Udit smiled. She had a pleasing figure, if a little thin for his taste. They decided to rest for the night within the safety of the town's palisade rather than risk an extra night on the road. The foursome sat him down in the local inn and plied him with cordial, as their thanks.
Later, after nightfall, the innkeeper in River's Bend gifted him with a soft corner in the hayloft over the stables for his rest. As he stripped off his reeve leathers and lay down on his cloak, his head reeled from the many cups of cordial he had downed with the evening's meal. Strange, now that he thought on it: Master Feden had offered him no hospitality, nothing to drink or eat. Nor had Lord Radas. It was cursed rare for a reeve to be refused hospitality.
The air under the stable roof was stale, and the scent of musty hay tickled his throat. It was entirely black, no light at all even where he could see through the gaps between the boards in the loft. No flame burned, no lamp illuminated the night. He had been in the last group of drinkers, a passel of middle-aged and elderly locals who had done nothing but jaw on about a recent marriage between a local girl and a lad come from Farsar because, he'd said, there was no work to be had in Farsar, no apprenticeships open except binding oneself to the temple past the usual youth's year of service. In the north, he'd heard, you could get work, but the locals considered this statement at length and found it lacking, except that it was true that a young man might hire himself out as a guardsman to a well-to-do clan. That was what the world was coming to. No one to do the real work; all those young men lounging around with spears in their hands, some of them with the debt mark tattooed by their left eye and no proof they'd served out their debt. Meanwhile, they pretended to be ordinands dedicated to Kotaru the Thunderer without taking on the true dedicate's responsibility.
Weren't old men and women always complaining about how much better the old days were?
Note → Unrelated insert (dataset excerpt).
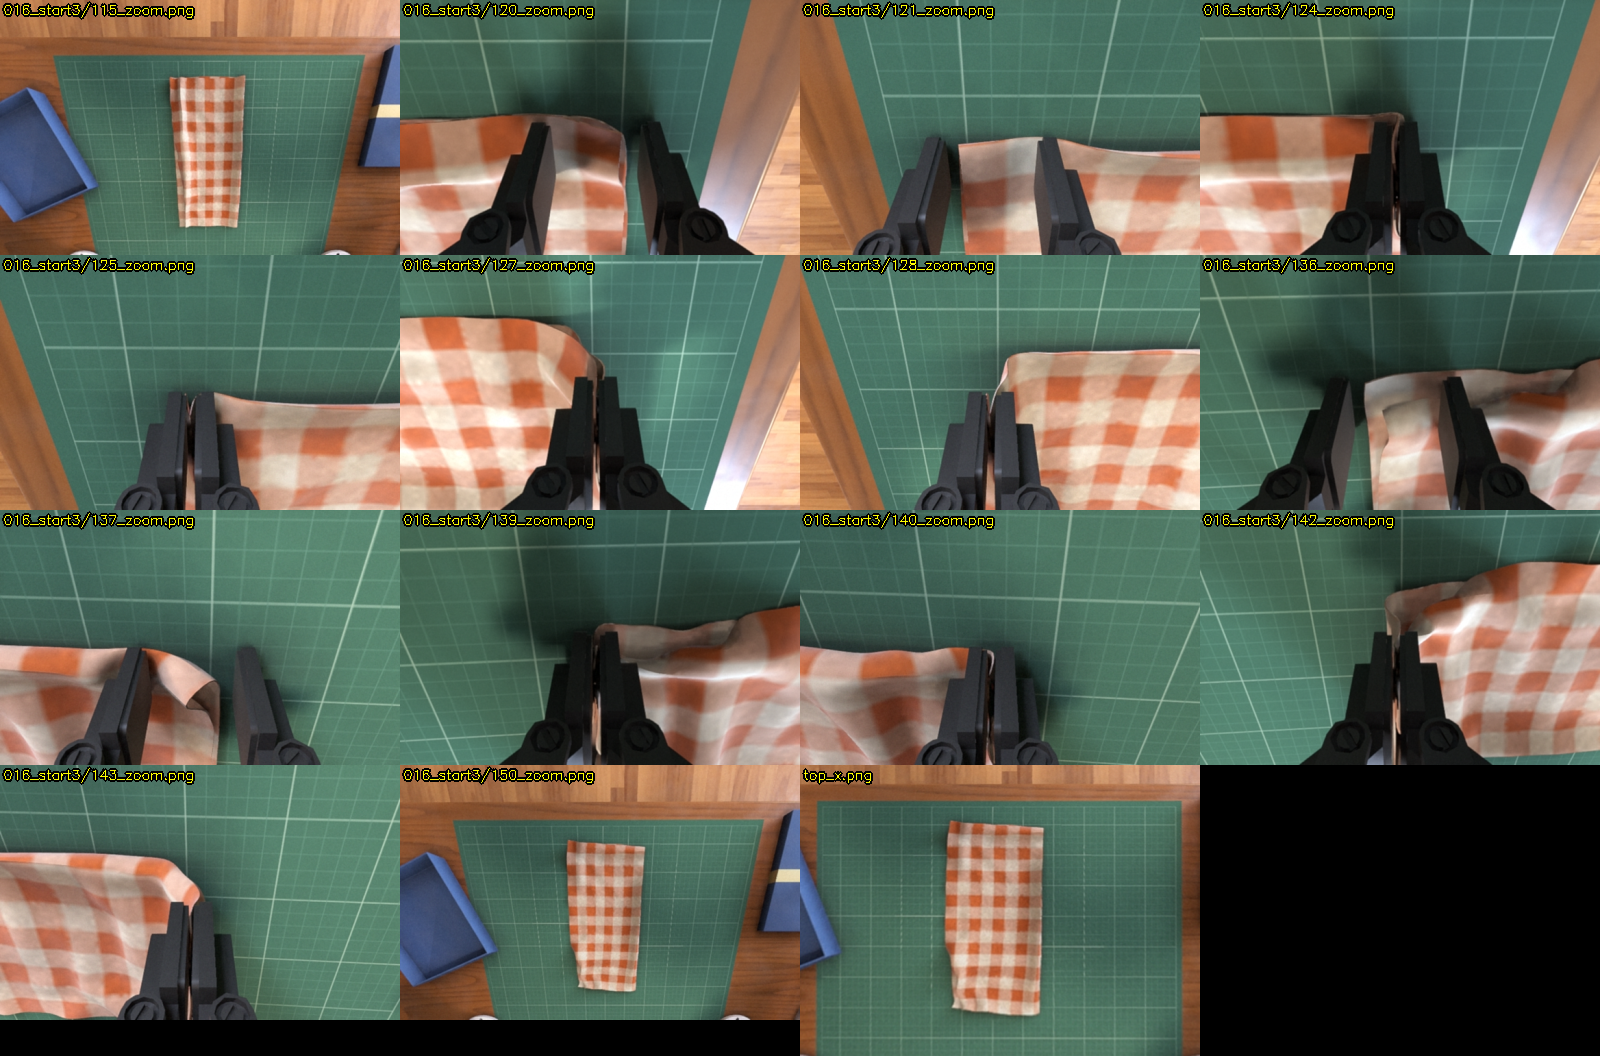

And hadn't they been, truly? Eyelids drooping, body growing heavy, he sank under, sliding into sleep.
The dream always unveils itself in a gray unwinding of mist he has come to dread. He is walking but cannot see any of the countryside around him, only shapes like skeletal trees with leafless limbs and branches-cold-killed, as they call them in the Arro highlands, where, beyond the kill line, the trees wither in the dry season and are reborn when the rains come. In the dream he is dead, yet unable to pass beyond the Spirit Gate. He is a ghost, hoping to awaken from the nightmare nineteen years ago, but the nightmare has already swallowed him.
The mist boils as though churned by a vast intelligence. It is here that the dream twists into the vision that is agony, the reason that even after all these years he cannot let go. The mist will part, and he will see her figure in the unattainable distance, walking along a slope of grass or climbing a rocky escarpment, a place he can and must never reach because he has a duty to those on earth whom he has sworn to serve.
It begins. Wind rips the mist into streamers that billow like cloth, like the white linen and silk banners strung up around Sorrowing Towers where the dead are laid to rest under the open sky. He begins to sweat, waiting for the apparition.
Waiting to see her. Gods spare him this! But the gods never listen.
A shadow moves along the hill. As though harnessed to his eagle, he swoops closer. There she is!
A hand brushes his thigh, turns into a familiar caress.